I smiled, glad that he wanted me to play with him. There was a time, not too long ago, that he feared me- a time when I had lost my soul. A time when I was empty and bitter; dead inside from a lifetime of anger and turmoil. How many times can you deploy to fight a losing conflict begore you go insane? There was so much hate and anger inside of me. I fought monsters for so long that I almost became one myself. Nietzsche once said, “Beware that, when fighting monsters, you yourself do not become a monster... for when you gaze long into the abyss, the abyss gazes also into you.” I had stared into the abyss for far too long. The empty darkness, which stared back, had indeed invaded my soul. I was an empty shell, wandering about this world, isolated and living in fear. I know now, however, that no matter how dark I became, no matter how much I isolated myself, there was always a small flame that, when fed right, had the potential to grow into a roaring fire. I don’t know how that flame was not extinguished entirely, but I am grateful- when all was lost that tiny flicker led me to the truth.

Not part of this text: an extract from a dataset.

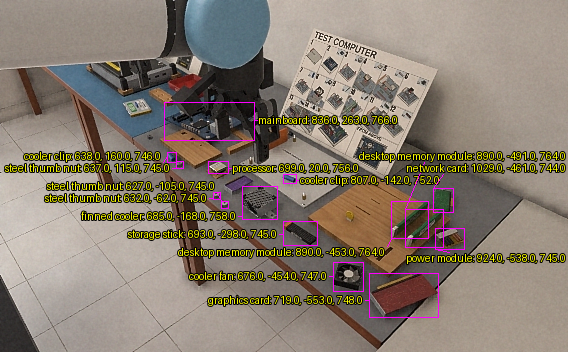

With that thought in my mind, I gathered up all my old gear and placed it neatly inside the footlocker. I grabbed the silver lock and promised myself that I wouldn’t think about war again until the next time I worked on my ghillie suit. As I began to walk down the wooden stairs and out the back of my barn, I laughed despite myself. I constantly thought about war. I had eaten three apples from the tree of war, and despite the sometimes-bitter taste it left in my mouth, I always craved more.